Right now, there are a hundred things that need doing around this property. Laundry. Dishes. Vacuuming. Cleaning out the melted freezer in the garage from last year’s power outage. Organizing the barn. Fixing the gazebo roof. Rebuilding the front driveway bridge. Setting up rain barrels. Going through my grandpa’s storage. The list goes on.
But none of it is really about chores.
It’s about agency. Safety. Legacy. Trying to prove — to myself, to my parents, to some invisible jury — that I can hold something together. That I can stay.
Because honestly, I don’t know if my parents can. I suspect they need to sell this place. They won’t talk about it. Maybe they can’t. I don’t push too hard, because I know what it’s like to feel like your whole world might fall apart if someone asks the wrong question.
And I feel this pressure to save them. But I don’t know how. I don’t even know what I’d be saving them from. Is this just my imagination? Am I projecting? Is everyone actually fine?
They say they are. Most of the time, they seem fine. But something underneath feels... off. Like we’re all living on borrowed time.
I feel stuck between two lives — the one where I stay and help, and the one where I go and build something of my own. But even that assumes I know how to build anything. That I know how to start. That I can untangle my life from theirs long enough to find out.
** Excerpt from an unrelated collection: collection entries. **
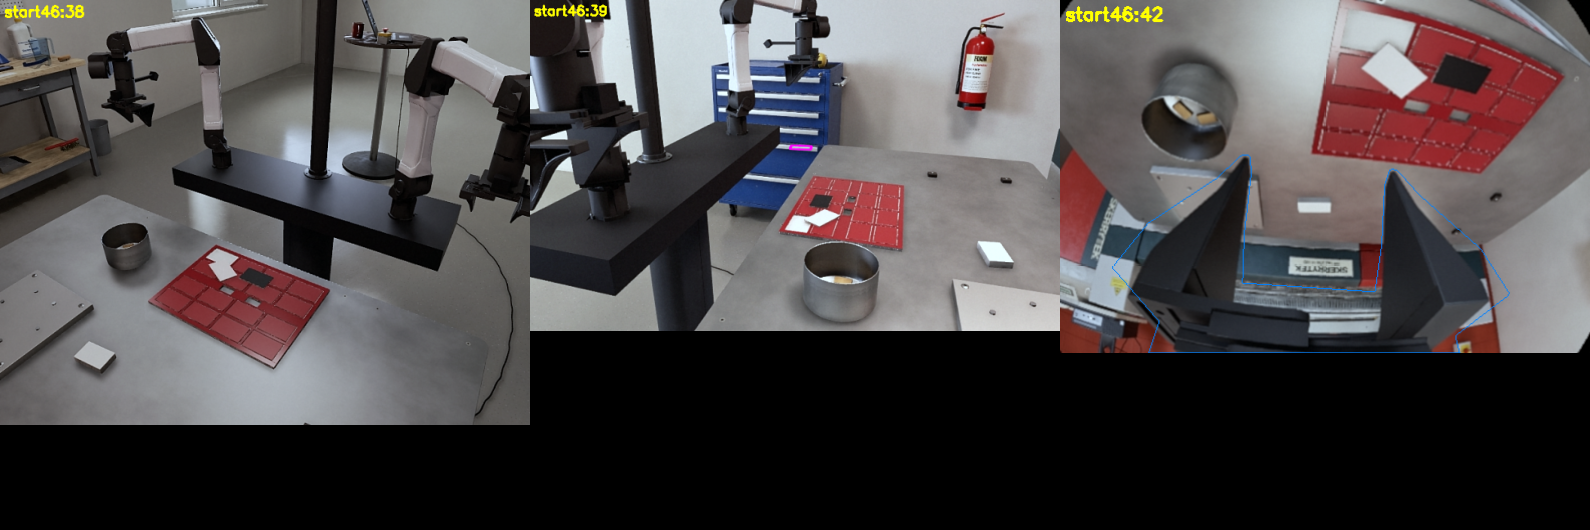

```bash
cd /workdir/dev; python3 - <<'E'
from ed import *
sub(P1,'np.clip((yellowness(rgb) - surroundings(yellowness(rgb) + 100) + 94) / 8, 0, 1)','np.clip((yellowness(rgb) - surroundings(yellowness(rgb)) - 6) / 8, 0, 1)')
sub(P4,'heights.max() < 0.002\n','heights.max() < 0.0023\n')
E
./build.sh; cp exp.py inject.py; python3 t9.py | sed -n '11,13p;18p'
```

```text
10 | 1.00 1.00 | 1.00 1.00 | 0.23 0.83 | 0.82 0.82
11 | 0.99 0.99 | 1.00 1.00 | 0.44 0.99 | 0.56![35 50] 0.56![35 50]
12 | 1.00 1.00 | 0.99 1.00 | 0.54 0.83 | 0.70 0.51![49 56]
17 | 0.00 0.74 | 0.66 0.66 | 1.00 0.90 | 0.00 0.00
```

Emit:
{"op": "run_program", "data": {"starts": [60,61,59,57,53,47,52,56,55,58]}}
There’s guilt, too. Deep guilt. For all the money they’ve spent on me — on school, therapy, treatments, a failed concrete company they handed to me as some kind of MBA-by-fire. And I fumbled it. I cracked under pressure. I overspent. I didn’t show up. I failed.
And still, they didn’t give up on me.
How do you pay that back?
I don’t know. I’m 29 and still figuring out how to do my own taxes. I don’t own any real assets. I’m not good at working for other people. And I’ve been a financial dependent for so long that I don’t even know where I end and their support begins.
But I want to learn. I want to earn a life I can be proud of. I want to stop muddying the spaces I live in. I want to clean the fridge. Fix the gazebo. Organize the barn. Not just for them — but for me.
Because maybe I can build something. Maybe I can stay.
And maybe, just maybe, it won’t fall apart this time.